Charged rotating BTZ black holes in noncommutative spaces and torsion gravity

TL;DR

This paper explores charged rotating BTZ black holes in noncommutative space using Chern-Simons theory, revealing that noncommutativity induces torsion and relates deformed and original Einstein equations via a coordinate transformation.

Contribution

It introduces a first-order noncommutative deformation of BTZ black holes and demonstrates the emergence of torsion within the Einstein-Cartan framework.

Findings

Noncommutativity induces nontrivial torsion.

Deformed and original Einstein equations are related by a coordinate transformation.

The deformation is captured using the Seiberg-Witten map.

Abstract

We consider charged rotating BTZ black holes in noncommutative space by use of Chern-Simons theory formulation of $2+1$ dimensional gravity.
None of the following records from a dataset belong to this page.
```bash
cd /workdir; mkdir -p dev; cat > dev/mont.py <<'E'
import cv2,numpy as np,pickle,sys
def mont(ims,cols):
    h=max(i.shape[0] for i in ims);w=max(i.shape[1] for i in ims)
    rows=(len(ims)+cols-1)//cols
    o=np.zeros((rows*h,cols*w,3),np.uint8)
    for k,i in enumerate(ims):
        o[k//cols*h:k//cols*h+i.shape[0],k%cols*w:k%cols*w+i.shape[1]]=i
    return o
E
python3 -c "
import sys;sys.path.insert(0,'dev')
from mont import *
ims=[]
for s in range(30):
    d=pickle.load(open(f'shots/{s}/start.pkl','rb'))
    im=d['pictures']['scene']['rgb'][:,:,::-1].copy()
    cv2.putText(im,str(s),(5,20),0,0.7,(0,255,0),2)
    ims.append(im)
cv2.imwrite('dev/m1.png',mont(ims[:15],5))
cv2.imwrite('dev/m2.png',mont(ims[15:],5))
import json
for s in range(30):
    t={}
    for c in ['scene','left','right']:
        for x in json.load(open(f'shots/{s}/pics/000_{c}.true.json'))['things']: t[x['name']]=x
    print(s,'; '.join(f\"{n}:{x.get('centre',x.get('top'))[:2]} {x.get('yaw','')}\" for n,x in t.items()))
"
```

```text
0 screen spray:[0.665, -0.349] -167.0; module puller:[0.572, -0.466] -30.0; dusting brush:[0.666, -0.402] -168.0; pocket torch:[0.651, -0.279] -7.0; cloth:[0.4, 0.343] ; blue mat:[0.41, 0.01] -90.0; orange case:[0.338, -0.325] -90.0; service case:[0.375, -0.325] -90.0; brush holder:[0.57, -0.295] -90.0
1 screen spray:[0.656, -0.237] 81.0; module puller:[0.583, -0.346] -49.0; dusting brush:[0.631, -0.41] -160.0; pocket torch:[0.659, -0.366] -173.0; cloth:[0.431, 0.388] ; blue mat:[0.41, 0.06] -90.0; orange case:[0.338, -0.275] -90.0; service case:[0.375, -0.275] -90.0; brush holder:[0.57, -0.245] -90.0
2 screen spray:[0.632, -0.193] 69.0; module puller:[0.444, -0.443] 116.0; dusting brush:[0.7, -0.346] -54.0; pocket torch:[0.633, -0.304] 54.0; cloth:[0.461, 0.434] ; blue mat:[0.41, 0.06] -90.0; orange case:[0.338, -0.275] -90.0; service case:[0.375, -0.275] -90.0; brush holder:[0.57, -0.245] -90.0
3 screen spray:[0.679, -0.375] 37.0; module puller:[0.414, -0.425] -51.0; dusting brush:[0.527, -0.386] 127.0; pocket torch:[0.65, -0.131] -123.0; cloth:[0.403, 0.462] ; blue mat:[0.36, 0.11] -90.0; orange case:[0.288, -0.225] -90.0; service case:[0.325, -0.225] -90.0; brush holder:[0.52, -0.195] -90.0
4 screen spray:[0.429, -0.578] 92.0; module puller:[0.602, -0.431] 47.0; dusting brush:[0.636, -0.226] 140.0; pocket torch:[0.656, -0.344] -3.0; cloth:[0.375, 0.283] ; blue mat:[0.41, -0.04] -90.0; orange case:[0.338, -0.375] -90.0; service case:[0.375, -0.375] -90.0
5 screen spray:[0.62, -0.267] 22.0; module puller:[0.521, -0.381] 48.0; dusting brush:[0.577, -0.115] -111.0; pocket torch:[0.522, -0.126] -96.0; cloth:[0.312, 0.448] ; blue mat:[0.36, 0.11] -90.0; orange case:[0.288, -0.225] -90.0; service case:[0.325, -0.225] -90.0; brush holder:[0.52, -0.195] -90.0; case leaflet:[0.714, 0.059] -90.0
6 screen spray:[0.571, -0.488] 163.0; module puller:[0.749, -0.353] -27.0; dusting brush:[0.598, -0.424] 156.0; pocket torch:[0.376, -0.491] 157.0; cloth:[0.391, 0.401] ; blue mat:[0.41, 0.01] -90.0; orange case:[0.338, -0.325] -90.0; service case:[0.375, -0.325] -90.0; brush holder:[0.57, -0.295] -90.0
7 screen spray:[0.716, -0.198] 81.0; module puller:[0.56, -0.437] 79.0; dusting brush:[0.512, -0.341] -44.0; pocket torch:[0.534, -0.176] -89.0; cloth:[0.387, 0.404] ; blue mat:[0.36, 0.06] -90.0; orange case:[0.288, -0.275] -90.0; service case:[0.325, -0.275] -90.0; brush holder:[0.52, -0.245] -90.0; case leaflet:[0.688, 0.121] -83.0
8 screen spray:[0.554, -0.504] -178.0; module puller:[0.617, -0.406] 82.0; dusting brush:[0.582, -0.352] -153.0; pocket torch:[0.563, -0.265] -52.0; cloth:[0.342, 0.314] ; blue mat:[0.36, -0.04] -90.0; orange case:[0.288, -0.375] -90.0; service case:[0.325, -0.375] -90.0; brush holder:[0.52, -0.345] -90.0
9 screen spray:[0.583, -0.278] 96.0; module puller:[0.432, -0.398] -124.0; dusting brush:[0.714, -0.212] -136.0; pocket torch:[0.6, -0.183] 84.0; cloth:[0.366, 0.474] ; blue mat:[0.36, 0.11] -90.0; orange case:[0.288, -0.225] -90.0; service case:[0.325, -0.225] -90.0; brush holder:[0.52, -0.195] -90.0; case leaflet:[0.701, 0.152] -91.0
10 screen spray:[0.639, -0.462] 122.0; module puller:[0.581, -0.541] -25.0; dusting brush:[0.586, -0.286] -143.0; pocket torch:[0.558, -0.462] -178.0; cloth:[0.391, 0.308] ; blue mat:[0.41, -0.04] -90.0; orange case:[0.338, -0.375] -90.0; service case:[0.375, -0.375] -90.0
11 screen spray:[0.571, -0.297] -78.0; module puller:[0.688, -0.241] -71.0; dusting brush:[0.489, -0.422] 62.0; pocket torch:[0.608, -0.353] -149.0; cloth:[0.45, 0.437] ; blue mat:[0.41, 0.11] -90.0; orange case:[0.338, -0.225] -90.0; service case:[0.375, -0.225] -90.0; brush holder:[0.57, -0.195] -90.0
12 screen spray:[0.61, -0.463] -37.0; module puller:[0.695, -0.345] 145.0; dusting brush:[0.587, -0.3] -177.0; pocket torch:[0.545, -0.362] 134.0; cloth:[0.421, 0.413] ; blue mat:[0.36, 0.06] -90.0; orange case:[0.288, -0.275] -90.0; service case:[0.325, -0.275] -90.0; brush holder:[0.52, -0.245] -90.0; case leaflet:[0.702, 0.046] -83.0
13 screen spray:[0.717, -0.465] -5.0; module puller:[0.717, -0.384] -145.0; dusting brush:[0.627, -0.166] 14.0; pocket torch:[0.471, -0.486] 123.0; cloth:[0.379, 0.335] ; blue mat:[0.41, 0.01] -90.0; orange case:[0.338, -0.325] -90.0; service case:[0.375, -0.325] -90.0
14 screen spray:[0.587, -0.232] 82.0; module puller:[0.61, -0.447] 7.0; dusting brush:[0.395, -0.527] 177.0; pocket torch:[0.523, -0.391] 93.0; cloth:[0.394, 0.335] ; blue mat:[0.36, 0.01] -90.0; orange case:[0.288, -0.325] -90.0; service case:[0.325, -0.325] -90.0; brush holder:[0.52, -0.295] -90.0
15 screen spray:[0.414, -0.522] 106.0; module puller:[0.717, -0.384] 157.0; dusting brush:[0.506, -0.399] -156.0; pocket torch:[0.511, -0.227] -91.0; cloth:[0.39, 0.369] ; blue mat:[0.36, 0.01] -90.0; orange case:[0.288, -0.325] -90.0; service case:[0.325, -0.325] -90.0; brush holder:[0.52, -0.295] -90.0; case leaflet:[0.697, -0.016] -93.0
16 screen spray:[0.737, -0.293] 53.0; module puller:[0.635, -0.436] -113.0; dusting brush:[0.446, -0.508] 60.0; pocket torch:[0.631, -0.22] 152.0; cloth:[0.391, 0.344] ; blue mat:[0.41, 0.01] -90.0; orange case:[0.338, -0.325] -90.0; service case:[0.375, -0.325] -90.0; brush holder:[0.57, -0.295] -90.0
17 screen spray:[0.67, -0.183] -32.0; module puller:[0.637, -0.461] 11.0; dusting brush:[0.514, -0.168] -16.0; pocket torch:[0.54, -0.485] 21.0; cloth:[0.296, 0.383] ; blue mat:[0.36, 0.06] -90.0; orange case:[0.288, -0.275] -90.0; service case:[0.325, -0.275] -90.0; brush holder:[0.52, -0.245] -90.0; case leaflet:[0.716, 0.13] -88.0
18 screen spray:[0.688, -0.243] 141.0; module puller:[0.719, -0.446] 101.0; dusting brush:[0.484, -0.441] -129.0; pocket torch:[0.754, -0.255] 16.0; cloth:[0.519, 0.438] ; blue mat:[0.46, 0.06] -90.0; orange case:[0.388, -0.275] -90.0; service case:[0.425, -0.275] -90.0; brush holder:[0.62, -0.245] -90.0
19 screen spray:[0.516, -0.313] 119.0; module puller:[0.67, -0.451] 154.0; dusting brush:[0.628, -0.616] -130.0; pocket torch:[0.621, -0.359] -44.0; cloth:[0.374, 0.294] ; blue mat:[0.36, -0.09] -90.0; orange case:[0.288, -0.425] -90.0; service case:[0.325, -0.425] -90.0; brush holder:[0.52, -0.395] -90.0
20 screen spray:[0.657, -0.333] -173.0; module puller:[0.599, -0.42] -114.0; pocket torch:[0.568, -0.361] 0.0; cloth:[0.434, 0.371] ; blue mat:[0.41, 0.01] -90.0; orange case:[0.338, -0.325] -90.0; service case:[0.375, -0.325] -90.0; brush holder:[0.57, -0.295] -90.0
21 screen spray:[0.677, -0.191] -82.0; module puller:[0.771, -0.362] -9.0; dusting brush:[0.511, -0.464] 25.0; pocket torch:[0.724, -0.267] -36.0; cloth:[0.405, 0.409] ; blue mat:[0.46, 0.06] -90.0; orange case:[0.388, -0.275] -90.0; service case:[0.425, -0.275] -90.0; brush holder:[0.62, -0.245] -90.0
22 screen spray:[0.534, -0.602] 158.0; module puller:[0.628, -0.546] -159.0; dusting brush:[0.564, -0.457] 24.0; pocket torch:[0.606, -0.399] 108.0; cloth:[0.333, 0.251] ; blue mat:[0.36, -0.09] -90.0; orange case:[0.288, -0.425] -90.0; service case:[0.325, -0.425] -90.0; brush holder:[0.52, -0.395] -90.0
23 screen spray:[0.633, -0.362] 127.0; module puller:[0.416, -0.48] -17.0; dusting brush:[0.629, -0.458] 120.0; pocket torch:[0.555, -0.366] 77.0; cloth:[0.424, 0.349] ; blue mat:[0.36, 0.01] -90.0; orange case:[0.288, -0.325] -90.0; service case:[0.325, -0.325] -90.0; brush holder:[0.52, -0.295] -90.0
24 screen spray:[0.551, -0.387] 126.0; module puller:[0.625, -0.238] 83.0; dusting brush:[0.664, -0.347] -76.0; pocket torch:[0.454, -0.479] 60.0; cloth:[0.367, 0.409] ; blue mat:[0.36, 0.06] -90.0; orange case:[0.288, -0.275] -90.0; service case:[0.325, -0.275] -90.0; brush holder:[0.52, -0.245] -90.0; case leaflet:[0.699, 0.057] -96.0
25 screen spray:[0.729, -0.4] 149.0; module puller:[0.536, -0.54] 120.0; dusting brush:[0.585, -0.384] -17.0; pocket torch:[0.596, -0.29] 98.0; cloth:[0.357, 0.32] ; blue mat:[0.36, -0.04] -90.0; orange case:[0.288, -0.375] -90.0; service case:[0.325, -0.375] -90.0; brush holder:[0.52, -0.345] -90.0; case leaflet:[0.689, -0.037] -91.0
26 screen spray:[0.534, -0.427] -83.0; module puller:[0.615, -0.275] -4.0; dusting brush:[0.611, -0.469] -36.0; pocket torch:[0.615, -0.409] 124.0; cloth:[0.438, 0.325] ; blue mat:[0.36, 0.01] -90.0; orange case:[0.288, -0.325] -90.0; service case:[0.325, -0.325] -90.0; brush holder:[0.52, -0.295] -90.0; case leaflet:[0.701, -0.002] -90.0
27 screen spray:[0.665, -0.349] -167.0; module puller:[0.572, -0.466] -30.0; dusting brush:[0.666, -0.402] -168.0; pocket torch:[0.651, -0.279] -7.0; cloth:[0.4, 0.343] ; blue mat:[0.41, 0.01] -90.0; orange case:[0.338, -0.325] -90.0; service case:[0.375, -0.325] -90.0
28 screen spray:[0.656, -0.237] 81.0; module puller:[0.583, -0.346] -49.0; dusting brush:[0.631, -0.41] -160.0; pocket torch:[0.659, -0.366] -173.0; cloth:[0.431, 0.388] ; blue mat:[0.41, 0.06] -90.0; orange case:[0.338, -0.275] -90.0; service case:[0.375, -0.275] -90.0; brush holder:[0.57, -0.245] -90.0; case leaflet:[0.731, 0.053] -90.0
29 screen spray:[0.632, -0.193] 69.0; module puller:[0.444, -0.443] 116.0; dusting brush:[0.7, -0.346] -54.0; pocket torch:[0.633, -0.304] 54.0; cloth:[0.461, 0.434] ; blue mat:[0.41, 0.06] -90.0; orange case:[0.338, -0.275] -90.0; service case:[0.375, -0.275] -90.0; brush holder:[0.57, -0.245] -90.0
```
The noncommutativity between the radial and the angular variables is introduced through the Seiberg-Witten map for gauge fields, and the deformed geometry to the first order in the noncommutative parameter is derived. It is found that the deformation also induces nontrivial torsion, and the Einstein-Cartan theory appears to be a suitable framework to investigate the equations of motion. Though the deformation is indeed nontrivial, the deformed and the original Einstein equations are found to be related by a rather simple coordinate transformation.